Let's say, strictly hypothetically, that I was producing a television series about an FBI agent who was tasked with investigating weird scientific occurrences. Let's further state that my show was airing on a network which for nine seasons had a different series that featured an FBI investigating tasking with weird scientific occurrences. Now, if I wanted my show to be seen as different from the other show, if I didn't want to have my show seen as the poor step-child of the other series (which is widely recognized as one of the best Sci-Fi shows of all time), I don't know that I would have filmed the episode of Fringe that was on last night.
Back in 1993, in their third episode ever, The X-Files introduced a serial killer known as Eugene Victor Tooms (affectionately known to many as "The Liver Man"). In order to survive, Tooms (who was born in 1903) had to eat people's livers every 30 years or so. Hey, it's just who he was. It kept him alive (and is similar to an episode of Kolchak: The Night Stalker where a killer needed blood to stay alive). It was a fantastic episode, truly a highlight of the series, and the character actually reappeared later in the season.
Flash forward to last night's Fringe, only the series' second episode and where a serial killer needs to take people's pituitary glands out and eat them in order to stay young. Sure, maybe the killer's origin was different on Fringe, and the length of time he could go without killing was certainly shorter, and they might have been thinking back to the Kolchak episode, but it still seems like a bad idea for their second episode.
If I wanted to differentiate myself from a different, hugely popular show, if I didn't want people to have to keep drawing parallels between my series and The X-Files I wouldn't mimic (whether intentional or not), one of the most famous episodes of The X-Files. There have to be people sitting in the writer's room at Fringe or working on the show for FOX that have a vague recollection of The X-Files and they should have made them do something different in their second episode.
Don't get me wrong, after being disappointed with the series premiere, I went into last night's episode of Fringe with severely diminished expectations and ended up really liking the episode, but it was impossible to watch and not think X-Files. I simply don't understand why Fringe would want to draw that allusion… again. It doesn't make Fringe feel like a revamped or reimagined or reenvisioned X-Files, it makes the show feel like a retread X-Files.

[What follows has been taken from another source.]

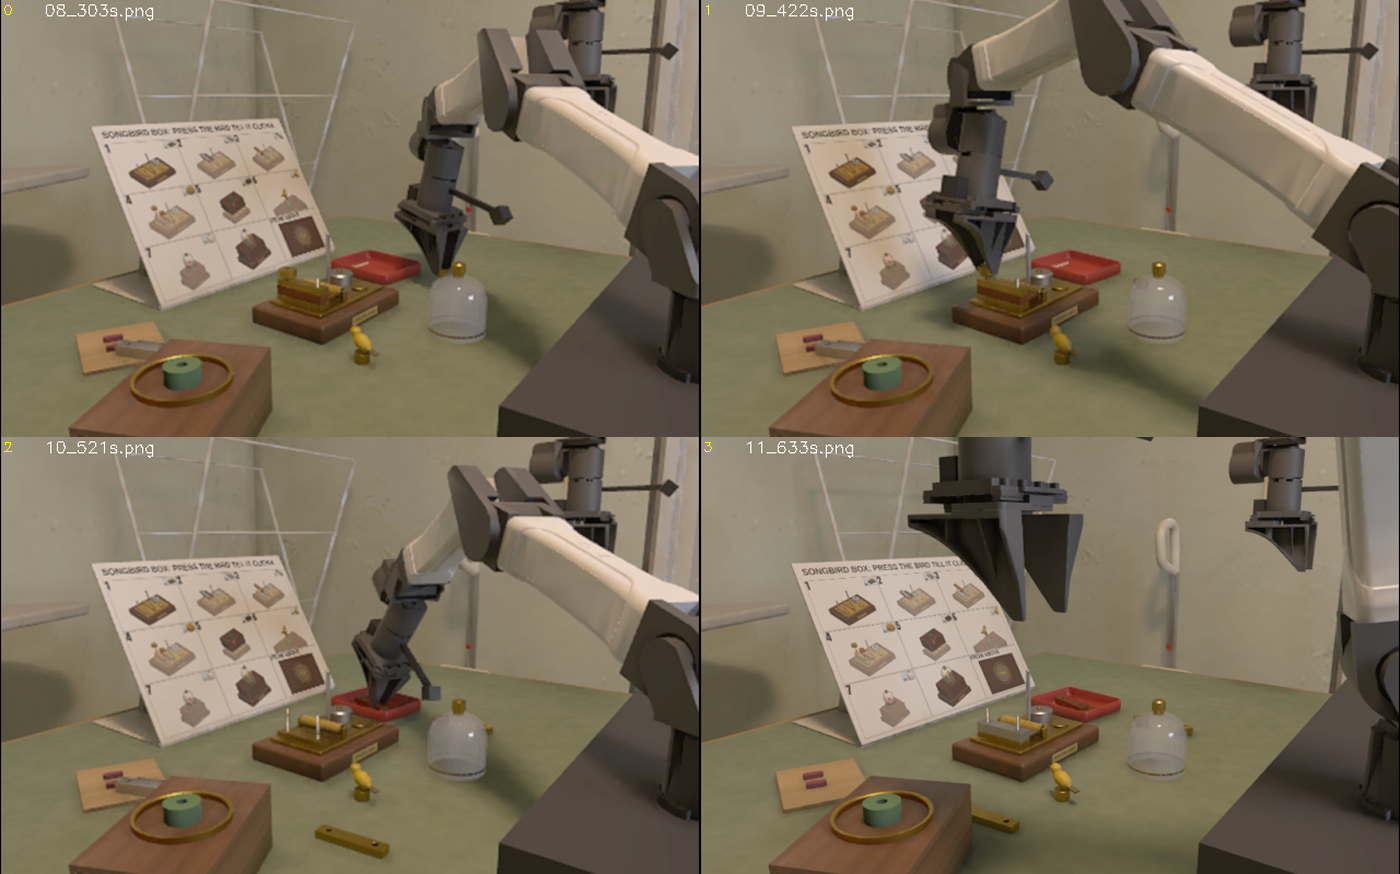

If an oldish guy shows up in the secret evil corporate entity meetings next week speaking in hushed tones and with a cigarette hanging from his mouth I'm only going to be more upset about the whole thing. It also won't help if we learn that Olivia has a long-lost sibling who mysteriously disappeared.
Fringe doesn't have to be like The X-Files. There is enough new there that it could, successfully, carve out a wholly different identity for itself. It could create a new mythology and a new dynamic amongst the characters. Tweaking old serial killers from The X-Files really isn't the way to go about it though. I half expected Mulder to show up last night and reference the Tooms case to point Olivia in the right direction.
That can't be what the producer of Fringe want. It just can't. Can it?